Intimação tácita do advogado

Prazo em dias corridos e inaplicabilidade do CPC/15.

Alan Meirelles, Advogado
Publicado por Alan Meirelles
há 5 anos

Em tempos de processo eletrônico, uma questão interessante diz respeito às intimações dos atos processuais e a análise do momento inicial do prazo para manifestação da parte.

Antes da internet, ou ao menos até que ela tivesse toda essa hodierna dimensão, as comunicações dos atos processuais aos advogados eram feitas basicamente por meio do Diário Oficial. Era sempre recomendado ao causídico contratar uma das inúmeras prestadoras de serviços dos chamados “recortes” para que tomasse ciência dos conteúdos dos processos sob o seu patrocínio. O sistema era simples, mas relativamente eficiente. Como ninguém, ou quase ninguém, lê/lia diário, essas empresas “recortavam” os trechos que interessavam aos seus clientes advogados e enviavam para os seus escritórios nos endereços previamente cadastrados.

É certo que os Diários Oficiais continuam a existir – não mais em papel, mas de forma digital – e essas empresas persistem em prestar seus serviços, contudo em menor escala, em razão do processo propriamente eletrônico, nos quais a intimação é direta e pessoal, cujas regras e procedimentos são disciplinados pela Lei 11.419/2006, que dispõe sobre a Informatização do Processo Judicial no Brasil.

Se nas publicações feitas em Diário Oficial a fluidez do prazo processual tem como marco a data da efetiva publicização do pronunciamento, no processo eletrônico o regramento é distinto.
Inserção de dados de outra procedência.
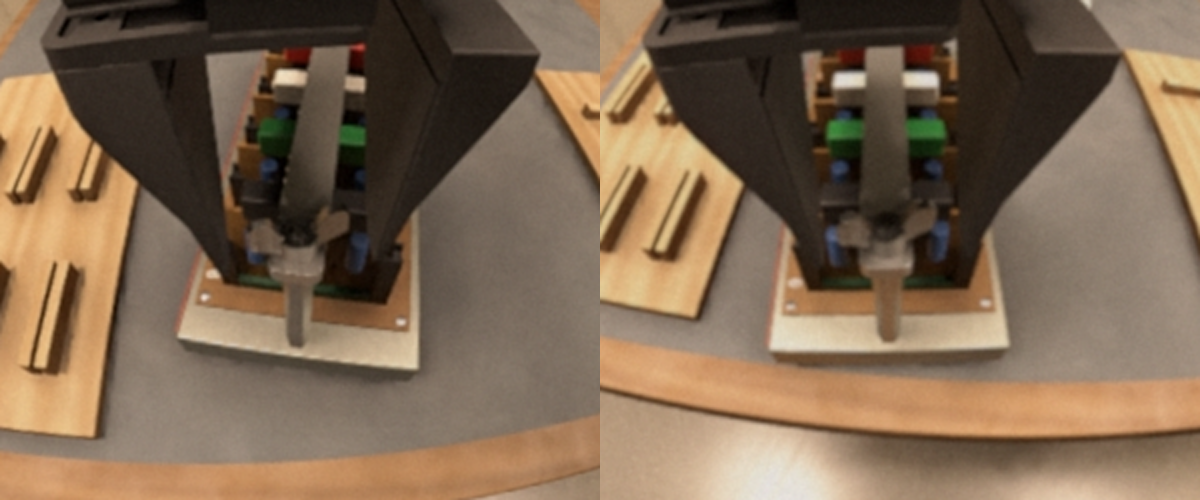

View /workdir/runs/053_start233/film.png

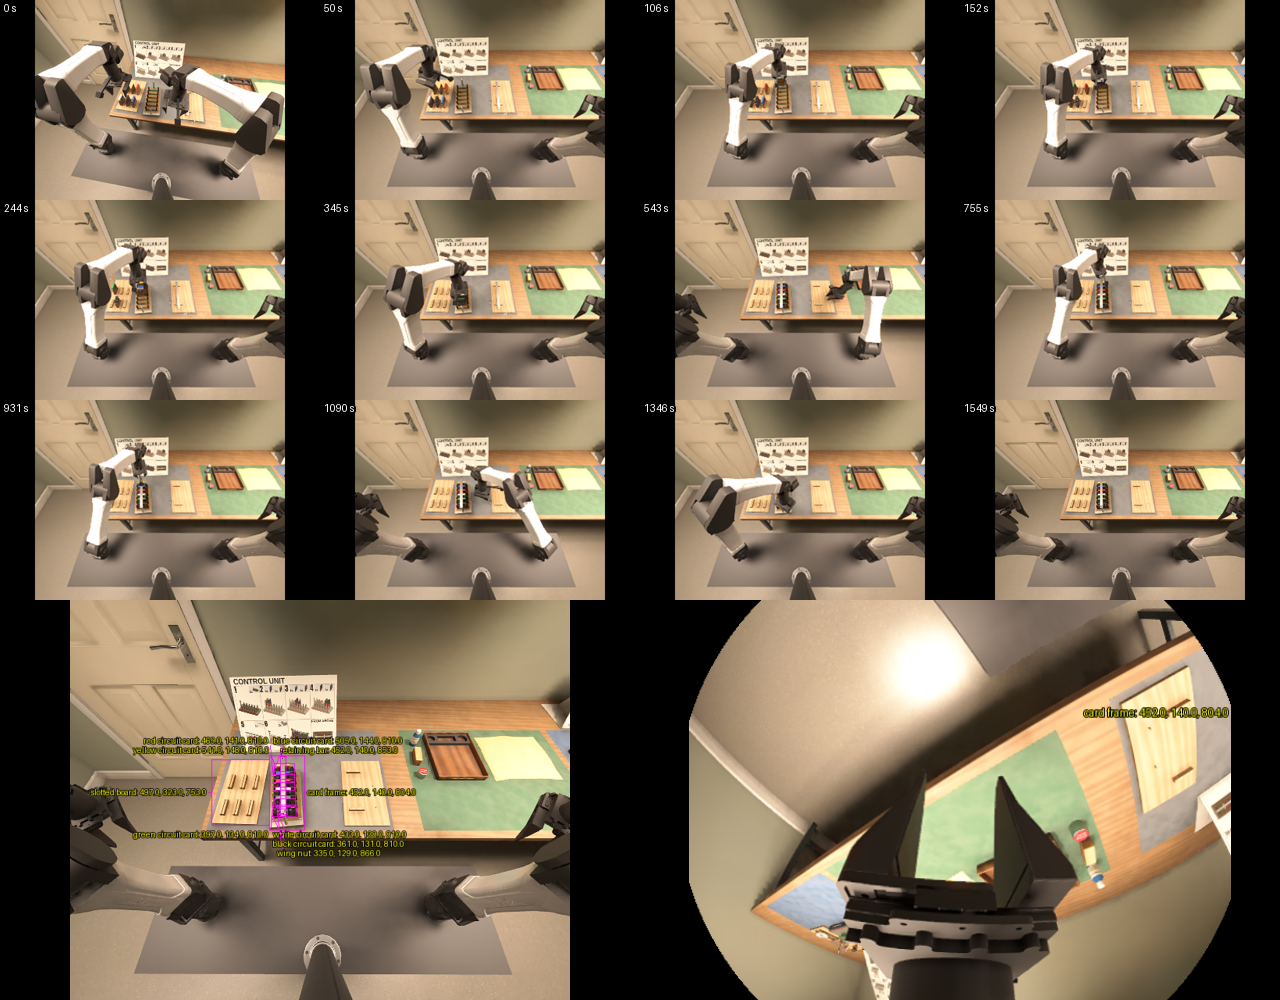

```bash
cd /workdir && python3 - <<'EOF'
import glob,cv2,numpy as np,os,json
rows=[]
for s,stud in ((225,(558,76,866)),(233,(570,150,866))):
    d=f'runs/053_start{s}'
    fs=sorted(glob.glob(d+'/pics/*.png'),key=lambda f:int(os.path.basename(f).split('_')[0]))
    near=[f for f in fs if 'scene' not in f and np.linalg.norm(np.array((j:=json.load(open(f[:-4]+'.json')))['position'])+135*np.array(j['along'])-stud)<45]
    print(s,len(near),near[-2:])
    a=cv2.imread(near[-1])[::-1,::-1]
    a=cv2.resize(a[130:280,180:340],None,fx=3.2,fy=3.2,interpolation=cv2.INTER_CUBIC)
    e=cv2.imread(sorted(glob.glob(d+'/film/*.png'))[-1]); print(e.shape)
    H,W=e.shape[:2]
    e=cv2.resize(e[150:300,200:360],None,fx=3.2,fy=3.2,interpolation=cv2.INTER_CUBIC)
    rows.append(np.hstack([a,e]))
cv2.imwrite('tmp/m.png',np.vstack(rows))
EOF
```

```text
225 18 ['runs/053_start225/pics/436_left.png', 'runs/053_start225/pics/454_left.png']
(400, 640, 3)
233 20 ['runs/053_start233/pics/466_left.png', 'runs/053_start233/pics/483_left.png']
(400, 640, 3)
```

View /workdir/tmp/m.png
Isto porque, nesse modelo, os advogados têm acesso a um sistema digital, cuja visitação pelo profissional deve ser periódica, visto que o sistema figura como uma das suas ferramentas de trabalho. Desta forma, o advogado é intimado do ato processual no próprio sistema, no momento do acesso ao processo, fazendo fluir o prazo de manifestação, porquanto, efetivada a intimação em razão da consulta do seu teor pelo procurador da parte.
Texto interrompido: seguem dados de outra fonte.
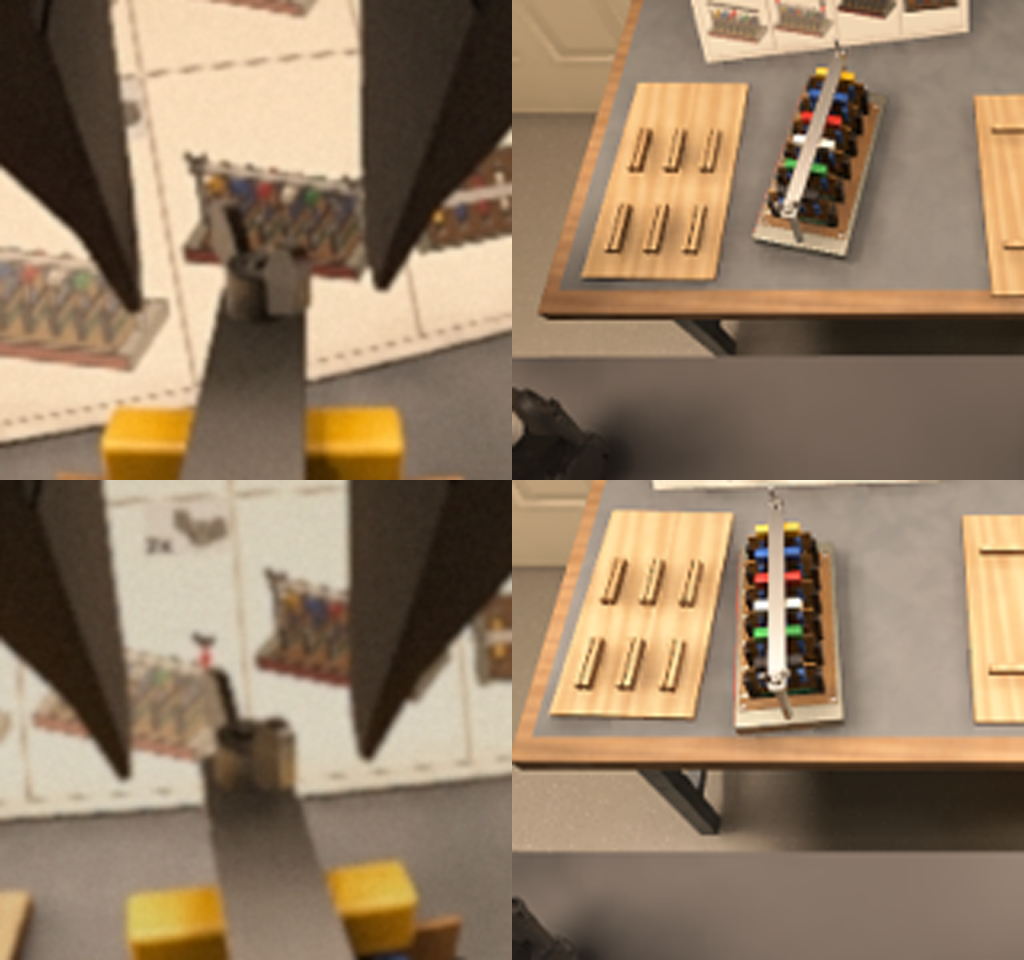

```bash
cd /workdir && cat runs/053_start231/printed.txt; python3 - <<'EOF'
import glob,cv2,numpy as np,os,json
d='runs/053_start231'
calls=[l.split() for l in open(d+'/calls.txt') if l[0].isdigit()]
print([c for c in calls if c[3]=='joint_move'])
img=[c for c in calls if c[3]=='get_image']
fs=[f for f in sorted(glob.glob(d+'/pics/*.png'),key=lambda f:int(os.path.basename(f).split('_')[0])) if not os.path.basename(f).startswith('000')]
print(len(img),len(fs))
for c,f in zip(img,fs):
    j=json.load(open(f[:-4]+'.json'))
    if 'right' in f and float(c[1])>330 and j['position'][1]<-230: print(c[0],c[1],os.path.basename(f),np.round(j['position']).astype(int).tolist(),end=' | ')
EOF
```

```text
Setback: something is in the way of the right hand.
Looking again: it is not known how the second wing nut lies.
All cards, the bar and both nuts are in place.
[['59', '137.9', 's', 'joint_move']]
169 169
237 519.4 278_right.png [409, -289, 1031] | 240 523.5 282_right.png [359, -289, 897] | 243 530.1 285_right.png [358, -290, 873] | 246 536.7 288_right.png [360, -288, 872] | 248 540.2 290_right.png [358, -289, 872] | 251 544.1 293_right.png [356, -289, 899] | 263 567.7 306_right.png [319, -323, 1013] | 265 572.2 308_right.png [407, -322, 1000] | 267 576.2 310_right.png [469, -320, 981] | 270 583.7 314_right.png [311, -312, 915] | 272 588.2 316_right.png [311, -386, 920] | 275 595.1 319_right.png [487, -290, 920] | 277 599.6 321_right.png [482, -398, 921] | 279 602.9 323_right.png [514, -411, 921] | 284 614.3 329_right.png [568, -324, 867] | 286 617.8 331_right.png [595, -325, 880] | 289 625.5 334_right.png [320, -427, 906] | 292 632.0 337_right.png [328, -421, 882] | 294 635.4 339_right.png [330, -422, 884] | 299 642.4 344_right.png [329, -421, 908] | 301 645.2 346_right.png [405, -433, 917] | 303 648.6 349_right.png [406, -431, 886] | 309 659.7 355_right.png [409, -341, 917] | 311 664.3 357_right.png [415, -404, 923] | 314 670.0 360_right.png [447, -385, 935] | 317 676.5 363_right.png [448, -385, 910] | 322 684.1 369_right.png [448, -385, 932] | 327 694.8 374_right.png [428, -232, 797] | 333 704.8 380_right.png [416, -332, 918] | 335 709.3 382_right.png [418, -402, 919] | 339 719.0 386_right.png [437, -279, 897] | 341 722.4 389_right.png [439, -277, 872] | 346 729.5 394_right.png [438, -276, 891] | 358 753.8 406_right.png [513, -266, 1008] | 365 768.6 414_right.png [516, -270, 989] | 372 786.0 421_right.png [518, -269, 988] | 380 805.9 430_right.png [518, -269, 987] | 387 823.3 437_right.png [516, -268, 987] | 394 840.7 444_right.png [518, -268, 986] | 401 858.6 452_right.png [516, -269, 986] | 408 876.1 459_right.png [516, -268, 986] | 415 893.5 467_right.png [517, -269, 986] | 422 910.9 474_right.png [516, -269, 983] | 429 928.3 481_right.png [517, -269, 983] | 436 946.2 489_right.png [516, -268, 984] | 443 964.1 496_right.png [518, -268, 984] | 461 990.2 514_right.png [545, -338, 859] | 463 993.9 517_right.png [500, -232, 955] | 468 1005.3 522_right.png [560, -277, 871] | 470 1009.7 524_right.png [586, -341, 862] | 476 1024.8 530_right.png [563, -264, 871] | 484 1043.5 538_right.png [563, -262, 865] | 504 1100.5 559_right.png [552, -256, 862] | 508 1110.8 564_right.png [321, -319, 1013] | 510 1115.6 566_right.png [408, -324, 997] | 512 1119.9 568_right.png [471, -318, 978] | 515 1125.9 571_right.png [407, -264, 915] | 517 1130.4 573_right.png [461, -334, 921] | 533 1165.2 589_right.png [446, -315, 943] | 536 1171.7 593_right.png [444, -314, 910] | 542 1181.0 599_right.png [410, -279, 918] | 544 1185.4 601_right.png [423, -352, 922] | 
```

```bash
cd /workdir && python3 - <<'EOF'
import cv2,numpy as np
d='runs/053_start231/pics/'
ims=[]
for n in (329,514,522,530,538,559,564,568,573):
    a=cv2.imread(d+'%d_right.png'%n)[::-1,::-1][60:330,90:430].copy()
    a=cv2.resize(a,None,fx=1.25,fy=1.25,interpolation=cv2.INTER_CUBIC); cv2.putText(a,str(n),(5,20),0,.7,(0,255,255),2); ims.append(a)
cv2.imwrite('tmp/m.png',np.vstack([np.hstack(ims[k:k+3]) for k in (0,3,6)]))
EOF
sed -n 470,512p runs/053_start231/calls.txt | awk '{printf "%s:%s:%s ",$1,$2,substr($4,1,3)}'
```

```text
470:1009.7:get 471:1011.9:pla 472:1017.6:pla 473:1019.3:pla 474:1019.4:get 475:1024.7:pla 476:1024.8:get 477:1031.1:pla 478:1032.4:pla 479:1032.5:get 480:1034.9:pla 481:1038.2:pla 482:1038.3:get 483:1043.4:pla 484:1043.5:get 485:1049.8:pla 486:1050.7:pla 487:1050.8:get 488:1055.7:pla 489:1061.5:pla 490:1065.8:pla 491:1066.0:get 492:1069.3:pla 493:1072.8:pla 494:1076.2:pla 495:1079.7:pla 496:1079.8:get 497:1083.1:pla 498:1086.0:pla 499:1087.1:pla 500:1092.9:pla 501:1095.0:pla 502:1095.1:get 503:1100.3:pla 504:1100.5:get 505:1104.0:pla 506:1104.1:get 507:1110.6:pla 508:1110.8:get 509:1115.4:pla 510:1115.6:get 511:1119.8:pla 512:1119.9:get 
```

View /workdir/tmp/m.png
Mas ai surge uma questão: e se o advogado, percebendo que está abarrotado de trabalho, verificar que existe uma intimação em determinado processo e não acessá-la com finalidade de postergar o conhecimento sobre o ato e, desta forma, travar a fluidez do prazo de intimação? Para tal circunstância, o legislador estabeleceu, no § 3º do art. , da lei 11.419/06, um prazo de 10 (dez) dias corridos da data de envio da intimação, após o que ter-se-á por intimado o causídico, efetivando-se o que a doutrina batizou de intimação tácita do advogado.

Aspecto relevante sobre a questão diz respeito ao lapso temporal em dias corridos estabelecido pela lei, o que poderia gerar discussões em razão da sobrevinda do CPC, que, como se sabe, implementou a contagem dos prazos processuais em dias úteis, conforme disposto no caput do seu art. 219. A questão, contudo, deve ser resolvida com base no critério da especialidade da Lei 11.419/06, visto se tratar de norma específica, restando desta forma inaplicável o CPC/15.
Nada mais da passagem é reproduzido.